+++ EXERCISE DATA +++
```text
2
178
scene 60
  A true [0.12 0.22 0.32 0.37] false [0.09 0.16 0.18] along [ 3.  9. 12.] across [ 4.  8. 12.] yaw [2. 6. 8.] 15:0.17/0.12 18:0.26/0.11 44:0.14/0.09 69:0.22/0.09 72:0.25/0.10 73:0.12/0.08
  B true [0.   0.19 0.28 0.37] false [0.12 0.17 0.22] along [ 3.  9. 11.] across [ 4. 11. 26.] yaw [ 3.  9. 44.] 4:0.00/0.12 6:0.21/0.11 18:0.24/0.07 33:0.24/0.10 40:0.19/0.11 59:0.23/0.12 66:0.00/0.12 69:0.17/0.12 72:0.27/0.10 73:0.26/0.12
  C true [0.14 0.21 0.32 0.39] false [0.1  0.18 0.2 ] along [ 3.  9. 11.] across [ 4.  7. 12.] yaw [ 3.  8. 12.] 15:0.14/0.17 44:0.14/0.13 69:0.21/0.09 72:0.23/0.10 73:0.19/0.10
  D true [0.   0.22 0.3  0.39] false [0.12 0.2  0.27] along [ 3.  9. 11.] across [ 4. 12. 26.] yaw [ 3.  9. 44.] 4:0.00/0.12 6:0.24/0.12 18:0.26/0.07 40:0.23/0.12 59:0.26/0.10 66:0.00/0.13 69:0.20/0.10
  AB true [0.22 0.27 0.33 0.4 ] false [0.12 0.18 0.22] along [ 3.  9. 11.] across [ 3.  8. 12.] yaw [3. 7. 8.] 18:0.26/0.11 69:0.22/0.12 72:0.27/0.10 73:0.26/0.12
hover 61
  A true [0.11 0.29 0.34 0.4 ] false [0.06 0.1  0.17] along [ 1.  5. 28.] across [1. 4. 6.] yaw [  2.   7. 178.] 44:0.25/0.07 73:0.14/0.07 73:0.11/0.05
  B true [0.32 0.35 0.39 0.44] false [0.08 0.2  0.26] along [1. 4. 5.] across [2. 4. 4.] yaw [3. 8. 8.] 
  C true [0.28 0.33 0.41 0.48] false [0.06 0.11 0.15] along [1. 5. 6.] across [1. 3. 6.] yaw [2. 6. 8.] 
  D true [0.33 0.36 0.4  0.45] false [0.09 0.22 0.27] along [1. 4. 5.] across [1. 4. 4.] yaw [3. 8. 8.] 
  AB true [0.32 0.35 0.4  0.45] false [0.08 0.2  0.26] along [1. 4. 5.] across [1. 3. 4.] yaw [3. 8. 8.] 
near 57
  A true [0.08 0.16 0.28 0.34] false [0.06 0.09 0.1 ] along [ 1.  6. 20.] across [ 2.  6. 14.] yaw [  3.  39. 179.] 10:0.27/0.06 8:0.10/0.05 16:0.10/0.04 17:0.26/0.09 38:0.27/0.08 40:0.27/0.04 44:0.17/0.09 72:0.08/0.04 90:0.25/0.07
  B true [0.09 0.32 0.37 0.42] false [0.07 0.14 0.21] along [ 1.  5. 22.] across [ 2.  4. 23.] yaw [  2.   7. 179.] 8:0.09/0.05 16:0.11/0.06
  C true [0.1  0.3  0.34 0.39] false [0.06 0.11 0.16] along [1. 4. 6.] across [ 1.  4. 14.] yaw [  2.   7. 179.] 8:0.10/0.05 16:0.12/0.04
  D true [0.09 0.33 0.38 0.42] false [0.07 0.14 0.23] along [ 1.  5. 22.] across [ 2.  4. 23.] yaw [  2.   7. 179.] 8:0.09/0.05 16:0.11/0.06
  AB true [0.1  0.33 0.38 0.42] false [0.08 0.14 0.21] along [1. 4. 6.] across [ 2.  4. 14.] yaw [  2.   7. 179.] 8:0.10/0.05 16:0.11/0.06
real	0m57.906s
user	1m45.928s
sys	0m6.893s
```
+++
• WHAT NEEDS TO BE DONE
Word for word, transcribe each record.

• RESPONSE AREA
```text
2
178
scene 60
  A true [0.12 0.22 0.32 0.37] false [0.09 0.16 0.18] along [ 3.  9. 12.] across [ 4.  8. 12.] yaw [2. 6. 8.] 15:0.17/0.12 18:0.26/0.11 44:0.14/0.09 69:0.22/0.09 72:0.25/0.10 73:0.12/0.08
  B true [0.   0.19 0.28 0.37] false [0.12 0.17 0.22] along [ 3.  9. 11.] across [ 4. 11. 26.] yaw [ 3.  9. 44.] 4:0.00/0.12 6:0.21/0.11 18:0.24/0.07 33:0.24/0.10 40:0.19/0.11 59:0.23/0.12 66:0.00/0.12 69:0.17/0.12 72:0.27/0.10 73:0.26/0.12
  C true [0.14 0.21 0.32 0.39] false [0.1  0.18 0.2 ] along [ 3.  9. 11.] across [ 4.  7. 12.] yaw [ 3.  8. 12.] 15:0.14/0.17 44:0.14/0.13 69:0.21/0.09 72:0.23/0.10 73:0.19/0.10
  D true [0.   0.22 0.3  0.39] false [0.12 0.2  0.27] along [ 3.  9. 11.] across [ 4. 12. 26.] yaw [ 3.  9. 44.] 4:0.00/0.12 6:0.24/0.12 18:0.26/0.07 40:0.23/0.12 59:0.26/0.10 66:0.00/0.13 69:0.20/0.10
  AB true [0.22 0.27 0.33 0.4 ] false [0.12 0.18 0.22] along [ 3.  9. 11.] across [ 3.  8. 12.] yaw [3. 7. 8.] 18:0.26/0.11 69:0.22/0.12 72:0.27/0.10 73:0.26/0.12
hover 61
  A true [0.11 0.29 0.34 0.4 ] false [0.06 0.1  0.17] along [ 1.  5. 28.] across [1. 4. 6.] yaw [  2.   7. 178.] 44:0.25/0.07 73:0.14/0.07 73:0.11/0.05
  B true [0.32 0.35 0.39 0.44] false [0.08 0.2  0.26] along [1. 4. 5.] across [2. 4. 4.] yaw [3. 8. 8.] 
  C true [0.28 0.33 0.41 0.48] false [0.06 0.11 0.15] along [1. 5. 6.] across [1. 3. 6.] yaw [2. 6. 8.] 
  D true [0.33 0.36 0.4  0.45] false [0.09 0.22 0.27] along [1. 4. 5.] across [1. 4. 4.] yaw [3. 8. 8.] 
  AB true [0.32 0.35 0.4  0.45] false [0.08 0.2  0.26] along [1. 4. 5.] across [1. 3. 4.] yaw [3. 8. 8.] 
near 57
  A true [0.08 0.16 0.28 0.34] false [0.06 0.09 0.1 ] along [ 1.  6. 20.] across [ 2.  6. 14.] yaw [  3.  39. 179.] 10:0.27/0.06 8:0.10/0.05 16:0.10/0.04 17:0.26/0.09 38:0.27/0.08 40:0.27/0.04 44:0.17/0.09 72:0.08/0.04 90:0.25/0.07
  B true [0.09 0.32 0.37 0.42] false [0.07 0.14 0.21] along [ 1.  5. 22.] across [ 2.  4. 23.] yaw [  2.   7. 179.] 8:0.09/0.05 16:0.11/0.06
  C true [0.1  0.3  0.34 0.39] false [0.06 0.11 0.16] along [1. 4. 6.] across [ 1.  4. 14.] yaw [  2.   7. 179.] 8:0.10/0.05 16:0.12/0.04
  D true [0.09 0.33 0.38 0.42] false [0.07 0.14 0.23] along [ 1.  5. 22.] across [ 2.  4. 23.] yaw [  2.   7. 179.] 8:0.09/0.05 16:0.11/0.06
  AB true [0.1  0.33 0.38 0.42] false [0.08 0.14 0.21] along [1. 4. 6.] across [ 2.  4. 14.] yaw [  2.   7. 179.] 8:0.10/0.05 16:0.11/0.06
real	0m57.906s
user	1m45.928s
sys	0m6.893s
```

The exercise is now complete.